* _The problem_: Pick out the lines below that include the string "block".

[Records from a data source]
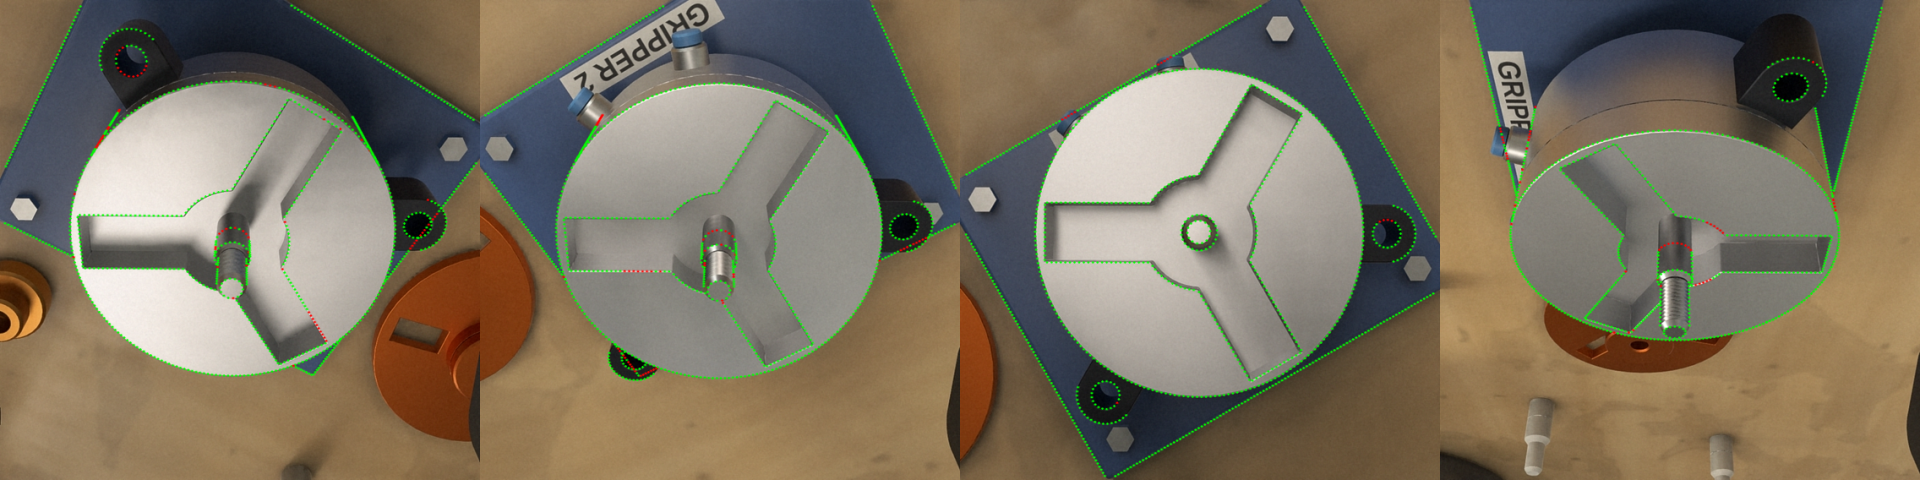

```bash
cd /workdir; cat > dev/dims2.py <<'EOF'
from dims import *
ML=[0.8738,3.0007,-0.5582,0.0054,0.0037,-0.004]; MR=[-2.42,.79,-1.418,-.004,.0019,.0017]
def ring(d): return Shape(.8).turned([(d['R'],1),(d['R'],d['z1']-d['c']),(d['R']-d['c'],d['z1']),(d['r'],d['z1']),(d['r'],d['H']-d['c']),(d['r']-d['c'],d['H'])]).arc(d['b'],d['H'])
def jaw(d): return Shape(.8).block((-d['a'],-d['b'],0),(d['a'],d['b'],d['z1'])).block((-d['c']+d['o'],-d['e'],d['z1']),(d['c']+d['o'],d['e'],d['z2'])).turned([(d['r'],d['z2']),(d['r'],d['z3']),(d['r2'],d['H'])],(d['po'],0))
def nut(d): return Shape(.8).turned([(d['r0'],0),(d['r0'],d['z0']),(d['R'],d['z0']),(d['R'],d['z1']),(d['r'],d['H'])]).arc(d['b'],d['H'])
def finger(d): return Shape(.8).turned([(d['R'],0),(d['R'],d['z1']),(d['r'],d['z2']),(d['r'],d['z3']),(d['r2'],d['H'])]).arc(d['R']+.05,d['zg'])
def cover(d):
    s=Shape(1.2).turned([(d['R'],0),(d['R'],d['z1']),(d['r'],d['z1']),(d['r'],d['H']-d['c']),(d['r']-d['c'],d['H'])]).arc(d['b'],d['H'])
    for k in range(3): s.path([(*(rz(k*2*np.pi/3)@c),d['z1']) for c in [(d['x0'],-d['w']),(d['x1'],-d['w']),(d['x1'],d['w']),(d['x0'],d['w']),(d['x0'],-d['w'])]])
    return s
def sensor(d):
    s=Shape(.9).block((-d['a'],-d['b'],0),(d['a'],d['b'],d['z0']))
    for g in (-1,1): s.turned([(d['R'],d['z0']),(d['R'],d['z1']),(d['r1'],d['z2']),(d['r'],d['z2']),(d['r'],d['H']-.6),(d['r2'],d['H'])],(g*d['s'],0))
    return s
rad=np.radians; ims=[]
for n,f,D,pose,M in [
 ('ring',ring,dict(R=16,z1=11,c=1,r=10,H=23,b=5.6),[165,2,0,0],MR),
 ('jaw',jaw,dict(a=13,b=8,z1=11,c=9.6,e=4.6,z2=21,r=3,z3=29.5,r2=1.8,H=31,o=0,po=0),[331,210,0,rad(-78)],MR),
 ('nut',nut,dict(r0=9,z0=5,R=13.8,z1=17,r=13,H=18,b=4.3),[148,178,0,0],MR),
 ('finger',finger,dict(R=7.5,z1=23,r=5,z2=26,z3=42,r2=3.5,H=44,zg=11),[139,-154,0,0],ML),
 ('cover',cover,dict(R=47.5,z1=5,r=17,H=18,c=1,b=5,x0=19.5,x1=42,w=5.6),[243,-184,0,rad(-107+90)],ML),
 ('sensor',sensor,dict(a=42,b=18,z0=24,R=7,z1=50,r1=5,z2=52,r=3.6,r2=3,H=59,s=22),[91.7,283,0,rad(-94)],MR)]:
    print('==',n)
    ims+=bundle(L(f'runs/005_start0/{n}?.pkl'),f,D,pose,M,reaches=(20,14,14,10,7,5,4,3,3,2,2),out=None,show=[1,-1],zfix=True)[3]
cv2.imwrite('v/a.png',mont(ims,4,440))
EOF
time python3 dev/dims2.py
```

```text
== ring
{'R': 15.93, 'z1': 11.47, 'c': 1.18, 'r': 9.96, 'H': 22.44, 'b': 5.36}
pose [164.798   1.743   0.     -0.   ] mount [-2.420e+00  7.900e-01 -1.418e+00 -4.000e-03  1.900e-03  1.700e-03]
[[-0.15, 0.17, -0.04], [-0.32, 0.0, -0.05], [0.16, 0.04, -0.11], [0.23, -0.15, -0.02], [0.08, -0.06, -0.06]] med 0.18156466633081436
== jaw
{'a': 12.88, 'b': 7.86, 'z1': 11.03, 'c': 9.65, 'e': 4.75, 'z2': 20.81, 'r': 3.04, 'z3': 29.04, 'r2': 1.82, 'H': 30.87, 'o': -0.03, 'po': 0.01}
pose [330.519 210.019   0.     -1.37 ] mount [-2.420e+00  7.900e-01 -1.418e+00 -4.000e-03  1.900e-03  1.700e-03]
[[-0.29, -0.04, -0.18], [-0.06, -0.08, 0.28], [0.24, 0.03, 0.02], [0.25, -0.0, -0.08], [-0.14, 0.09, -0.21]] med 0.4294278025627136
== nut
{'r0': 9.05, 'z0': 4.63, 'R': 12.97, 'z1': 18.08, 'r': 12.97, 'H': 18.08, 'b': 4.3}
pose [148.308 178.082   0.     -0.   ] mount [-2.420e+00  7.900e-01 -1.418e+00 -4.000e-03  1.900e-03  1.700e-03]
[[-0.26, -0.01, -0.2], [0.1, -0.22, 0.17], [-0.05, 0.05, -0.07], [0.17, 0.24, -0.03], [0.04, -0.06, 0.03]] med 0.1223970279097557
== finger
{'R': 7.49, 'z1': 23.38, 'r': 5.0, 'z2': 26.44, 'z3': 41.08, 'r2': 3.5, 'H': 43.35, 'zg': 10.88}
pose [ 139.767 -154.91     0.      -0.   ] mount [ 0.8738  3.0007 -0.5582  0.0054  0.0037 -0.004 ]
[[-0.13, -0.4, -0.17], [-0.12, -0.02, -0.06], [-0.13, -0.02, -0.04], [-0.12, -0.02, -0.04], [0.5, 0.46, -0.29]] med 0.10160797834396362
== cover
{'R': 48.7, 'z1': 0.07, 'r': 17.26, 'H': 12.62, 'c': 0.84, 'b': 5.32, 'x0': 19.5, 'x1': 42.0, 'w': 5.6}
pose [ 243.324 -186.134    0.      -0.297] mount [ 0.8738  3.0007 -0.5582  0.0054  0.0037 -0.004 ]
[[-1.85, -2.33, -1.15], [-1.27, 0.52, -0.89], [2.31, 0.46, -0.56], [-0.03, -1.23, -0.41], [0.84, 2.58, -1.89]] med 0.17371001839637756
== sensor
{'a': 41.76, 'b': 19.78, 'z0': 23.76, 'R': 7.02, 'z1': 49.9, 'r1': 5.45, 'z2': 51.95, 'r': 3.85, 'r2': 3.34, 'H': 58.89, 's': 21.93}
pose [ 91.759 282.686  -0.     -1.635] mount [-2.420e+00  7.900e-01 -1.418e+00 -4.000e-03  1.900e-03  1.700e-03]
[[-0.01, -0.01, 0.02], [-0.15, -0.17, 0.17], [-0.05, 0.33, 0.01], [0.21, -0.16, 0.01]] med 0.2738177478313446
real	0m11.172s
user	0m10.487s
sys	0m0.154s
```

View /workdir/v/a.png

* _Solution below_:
def jaw(d): return Shape(.8).block((-d['a'],-d['b'],0),(d['a'],d['b'],d['z1'])).block((-d['c']+d['o'],-d['e'],d['z1']),(d['c']+d['o'],d['e'],d['z2'])).turned([(d['r'],d['z2']),(d['r'],d['z3']),(d['r2'],d['H'])],(d['po'],0))
    s=Shape(.9).block((-d['a'],-d['b'],0),(d['a'],d['b'],d['z0']))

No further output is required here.